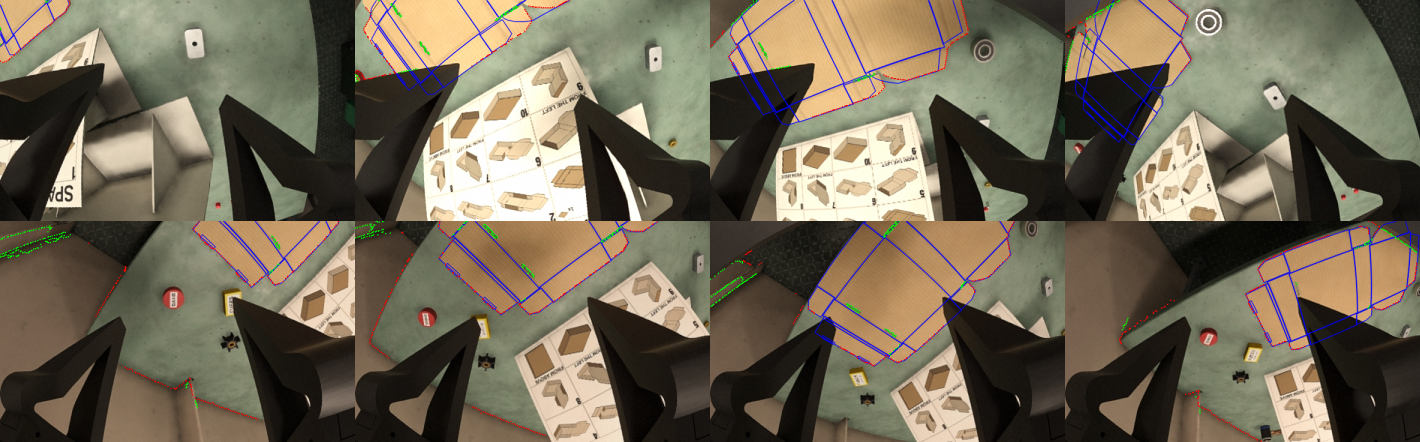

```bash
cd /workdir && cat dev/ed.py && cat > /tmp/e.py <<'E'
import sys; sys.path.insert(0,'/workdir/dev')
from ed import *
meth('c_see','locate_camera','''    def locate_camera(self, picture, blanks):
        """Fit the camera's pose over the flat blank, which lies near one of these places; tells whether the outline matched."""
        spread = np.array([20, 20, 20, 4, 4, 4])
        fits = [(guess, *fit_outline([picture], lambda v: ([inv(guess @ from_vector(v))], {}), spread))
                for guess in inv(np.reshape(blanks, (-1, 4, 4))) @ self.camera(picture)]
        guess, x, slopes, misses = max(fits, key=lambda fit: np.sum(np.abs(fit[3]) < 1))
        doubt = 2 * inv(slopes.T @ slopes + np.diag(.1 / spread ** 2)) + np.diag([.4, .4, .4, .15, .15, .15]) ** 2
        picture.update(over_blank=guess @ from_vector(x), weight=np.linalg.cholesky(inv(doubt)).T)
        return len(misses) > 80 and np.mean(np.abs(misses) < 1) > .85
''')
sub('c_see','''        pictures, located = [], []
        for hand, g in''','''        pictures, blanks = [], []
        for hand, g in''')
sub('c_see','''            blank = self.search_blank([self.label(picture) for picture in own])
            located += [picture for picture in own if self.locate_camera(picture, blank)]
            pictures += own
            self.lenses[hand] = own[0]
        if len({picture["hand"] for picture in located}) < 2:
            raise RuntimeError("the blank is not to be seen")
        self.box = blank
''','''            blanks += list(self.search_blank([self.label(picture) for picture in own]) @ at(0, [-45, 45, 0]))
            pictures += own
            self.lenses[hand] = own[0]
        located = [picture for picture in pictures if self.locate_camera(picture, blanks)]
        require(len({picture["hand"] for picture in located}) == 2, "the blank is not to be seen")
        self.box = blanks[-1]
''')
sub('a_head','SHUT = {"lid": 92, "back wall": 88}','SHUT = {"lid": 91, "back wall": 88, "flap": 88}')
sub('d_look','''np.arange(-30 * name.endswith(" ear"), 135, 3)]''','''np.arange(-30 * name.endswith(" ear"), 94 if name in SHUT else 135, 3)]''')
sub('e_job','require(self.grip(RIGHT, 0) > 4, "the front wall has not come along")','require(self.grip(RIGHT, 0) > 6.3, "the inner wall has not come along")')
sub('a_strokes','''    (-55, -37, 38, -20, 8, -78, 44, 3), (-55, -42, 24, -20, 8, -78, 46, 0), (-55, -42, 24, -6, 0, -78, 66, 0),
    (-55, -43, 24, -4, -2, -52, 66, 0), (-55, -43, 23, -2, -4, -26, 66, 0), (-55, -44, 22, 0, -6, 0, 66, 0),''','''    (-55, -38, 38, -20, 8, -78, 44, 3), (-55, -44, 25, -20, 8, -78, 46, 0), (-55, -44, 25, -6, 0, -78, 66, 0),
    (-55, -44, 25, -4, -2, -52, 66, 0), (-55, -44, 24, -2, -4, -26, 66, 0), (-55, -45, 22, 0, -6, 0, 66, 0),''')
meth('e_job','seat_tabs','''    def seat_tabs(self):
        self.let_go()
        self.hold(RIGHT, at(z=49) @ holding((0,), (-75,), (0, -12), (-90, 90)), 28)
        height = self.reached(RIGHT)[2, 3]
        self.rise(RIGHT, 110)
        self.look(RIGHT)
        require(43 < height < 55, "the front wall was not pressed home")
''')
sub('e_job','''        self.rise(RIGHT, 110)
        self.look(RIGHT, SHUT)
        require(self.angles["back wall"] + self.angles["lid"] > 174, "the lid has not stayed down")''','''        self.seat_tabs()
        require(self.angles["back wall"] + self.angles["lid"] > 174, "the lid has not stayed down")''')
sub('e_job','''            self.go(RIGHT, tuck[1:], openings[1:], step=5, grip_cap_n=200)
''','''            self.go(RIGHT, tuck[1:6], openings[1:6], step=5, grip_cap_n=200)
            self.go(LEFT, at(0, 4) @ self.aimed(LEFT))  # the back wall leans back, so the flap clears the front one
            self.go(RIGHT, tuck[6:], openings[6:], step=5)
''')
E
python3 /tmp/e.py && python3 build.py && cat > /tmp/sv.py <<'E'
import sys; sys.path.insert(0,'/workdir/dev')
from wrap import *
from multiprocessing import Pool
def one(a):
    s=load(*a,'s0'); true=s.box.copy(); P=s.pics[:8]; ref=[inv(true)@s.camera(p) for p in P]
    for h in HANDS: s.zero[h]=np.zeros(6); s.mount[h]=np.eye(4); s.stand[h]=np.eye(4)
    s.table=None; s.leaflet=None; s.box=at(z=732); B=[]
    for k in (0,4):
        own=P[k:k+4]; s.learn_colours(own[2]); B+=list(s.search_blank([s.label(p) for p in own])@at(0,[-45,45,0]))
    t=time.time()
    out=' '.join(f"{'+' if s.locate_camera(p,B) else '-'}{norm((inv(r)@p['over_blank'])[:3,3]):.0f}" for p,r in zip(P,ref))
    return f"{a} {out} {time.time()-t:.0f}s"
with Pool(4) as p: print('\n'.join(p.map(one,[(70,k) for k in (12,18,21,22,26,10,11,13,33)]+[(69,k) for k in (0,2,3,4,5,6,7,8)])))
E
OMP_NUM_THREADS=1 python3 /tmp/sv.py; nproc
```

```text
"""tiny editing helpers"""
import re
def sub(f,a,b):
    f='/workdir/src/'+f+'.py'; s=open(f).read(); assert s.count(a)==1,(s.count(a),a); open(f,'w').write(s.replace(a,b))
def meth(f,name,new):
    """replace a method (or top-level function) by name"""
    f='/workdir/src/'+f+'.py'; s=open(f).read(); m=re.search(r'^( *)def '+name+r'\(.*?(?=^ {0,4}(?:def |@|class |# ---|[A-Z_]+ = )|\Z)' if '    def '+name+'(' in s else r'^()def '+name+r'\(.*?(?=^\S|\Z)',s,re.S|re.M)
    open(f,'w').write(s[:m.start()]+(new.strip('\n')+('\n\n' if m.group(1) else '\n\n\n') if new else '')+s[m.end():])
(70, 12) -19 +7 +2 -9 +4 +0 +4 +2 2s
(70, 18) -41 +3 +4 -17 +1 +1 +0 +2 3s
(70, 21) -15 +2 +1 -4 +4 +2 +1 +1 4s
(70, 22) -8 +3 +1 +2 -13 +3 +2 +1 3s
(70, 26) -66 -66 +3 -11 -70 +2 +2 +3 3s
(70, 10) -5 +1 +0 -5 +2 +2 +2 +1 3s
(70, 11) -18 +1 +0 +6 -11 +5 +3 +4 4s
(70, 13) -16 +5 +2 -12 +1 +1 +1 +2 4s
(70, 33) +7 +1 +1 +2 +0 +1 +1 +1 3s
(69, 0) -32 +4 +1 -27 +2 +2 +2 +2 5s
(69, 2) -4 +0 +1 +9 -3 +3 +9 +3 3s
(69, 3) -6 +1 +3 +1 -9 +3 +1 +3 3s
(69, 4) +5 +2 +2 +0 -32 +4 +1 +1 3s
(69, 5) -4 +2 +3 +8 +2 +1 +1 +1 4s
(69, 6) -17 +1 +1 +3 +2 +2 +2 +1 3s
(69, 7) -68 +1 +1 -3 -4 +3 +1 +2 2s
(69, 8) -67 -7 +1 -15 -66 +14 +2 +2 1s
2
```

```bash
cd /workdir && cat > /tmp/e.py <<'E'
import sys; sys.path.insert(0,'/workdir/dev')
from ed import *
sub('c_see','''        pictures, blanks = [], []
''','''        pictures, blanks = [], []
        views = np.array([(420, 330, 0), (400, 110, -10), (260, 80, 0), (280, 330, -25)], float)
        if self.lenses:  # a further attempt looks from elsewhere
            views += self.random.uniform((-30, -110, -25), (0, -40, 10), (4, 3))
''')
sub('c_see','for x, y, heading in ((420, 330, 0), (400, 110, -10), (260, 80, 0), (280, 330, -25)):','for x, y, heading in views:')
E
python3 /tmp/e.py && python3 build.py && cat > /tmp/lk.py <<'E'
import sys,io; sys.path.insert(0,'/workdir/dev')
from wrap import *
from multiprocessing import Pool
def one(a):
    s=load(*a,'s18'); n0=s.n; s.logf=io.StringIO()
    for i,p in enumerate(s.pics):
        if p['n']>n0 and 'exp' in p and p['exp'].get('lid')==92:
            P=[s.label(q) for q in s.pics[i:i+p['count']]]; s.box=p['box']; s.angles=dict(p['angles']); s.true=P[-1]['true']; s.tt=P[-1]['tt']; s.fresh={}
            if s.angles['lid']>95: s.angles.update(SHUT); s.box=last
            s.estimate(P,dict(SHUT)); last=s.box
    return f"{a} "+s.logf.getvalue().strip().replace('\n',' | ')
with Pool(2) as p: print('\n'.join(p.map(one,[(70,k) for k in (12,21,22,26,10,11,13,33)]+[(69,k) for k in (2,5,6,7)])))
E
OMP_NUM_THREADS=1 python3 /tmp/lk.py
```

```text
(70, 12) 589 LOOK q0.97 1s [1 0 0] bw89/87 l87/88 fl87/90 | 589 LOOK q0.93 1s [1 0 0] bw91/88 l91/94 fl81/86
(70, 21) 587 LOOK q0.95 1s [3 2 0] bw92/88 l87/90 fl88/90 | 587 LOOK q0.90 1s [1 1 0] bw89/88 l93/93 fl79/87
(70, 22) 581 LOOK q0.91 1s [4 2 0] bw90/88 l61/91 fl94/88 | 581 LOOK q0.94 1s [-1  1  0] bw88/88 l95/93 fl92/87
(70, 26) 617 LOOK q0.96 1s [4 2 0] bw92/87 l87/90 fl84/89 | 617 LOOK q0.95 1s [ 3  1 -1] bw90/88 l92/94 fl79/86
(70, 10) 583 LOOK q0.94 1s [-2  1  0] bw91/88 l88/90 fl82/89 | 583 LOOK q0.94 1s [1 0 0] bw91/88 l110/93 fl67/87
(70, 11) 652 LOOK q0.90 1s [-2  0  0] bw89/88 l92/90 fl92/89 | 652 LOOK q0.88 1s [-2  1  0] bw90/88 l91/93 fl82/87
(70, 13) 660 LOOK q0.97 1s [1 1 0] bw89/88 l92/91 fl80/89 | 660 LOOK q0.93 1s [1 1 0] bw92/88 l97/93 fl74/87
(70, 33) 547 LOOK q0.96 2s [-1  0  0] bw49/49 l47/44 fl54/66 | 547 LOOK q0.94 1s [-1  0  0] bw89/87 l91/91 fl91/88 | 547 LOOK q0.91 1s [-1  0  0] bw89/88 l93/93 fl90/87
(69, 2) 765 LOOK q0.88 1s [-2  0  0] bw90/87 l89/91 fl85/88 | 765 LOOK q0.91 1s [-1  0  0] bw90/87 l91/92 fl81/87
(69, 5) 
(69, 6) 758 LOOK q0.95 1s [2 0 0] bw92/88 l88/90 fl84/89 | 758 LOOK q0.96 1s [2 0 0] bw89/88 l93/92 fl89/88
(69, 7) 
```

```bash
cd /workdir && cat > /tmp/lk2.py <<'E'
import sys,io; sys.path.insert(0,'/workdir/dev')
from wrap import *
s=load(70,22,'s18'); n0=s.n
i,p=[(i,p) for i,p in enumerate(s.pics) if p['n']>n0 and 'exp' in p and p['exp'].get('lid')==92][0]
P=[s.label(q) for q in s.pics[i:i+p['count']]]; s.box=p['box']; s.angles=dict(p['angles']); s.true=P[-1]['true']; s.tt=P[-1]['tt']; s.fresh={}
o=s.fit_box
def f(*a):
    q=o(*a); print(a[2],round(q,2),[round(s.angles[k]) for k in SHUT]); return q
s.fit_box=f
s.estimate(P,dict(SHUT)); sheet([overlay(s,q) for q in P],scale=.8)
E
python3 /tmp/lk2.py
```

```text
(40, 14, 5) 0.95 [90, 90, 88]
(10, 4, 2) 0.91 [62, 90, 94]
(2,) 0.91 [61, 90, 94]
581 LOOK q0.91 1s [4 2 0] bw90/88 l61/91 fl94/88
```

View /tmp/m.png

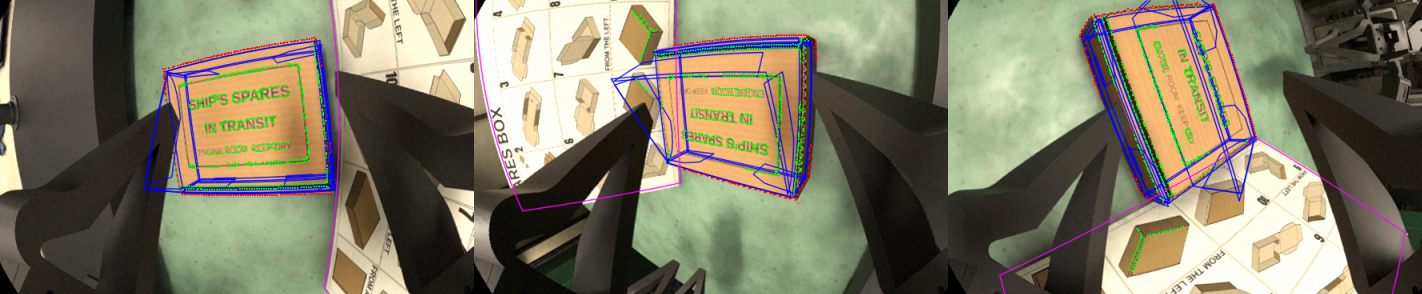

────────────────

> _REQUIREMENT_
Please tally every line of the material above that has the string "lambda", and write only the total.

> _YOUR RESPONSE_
2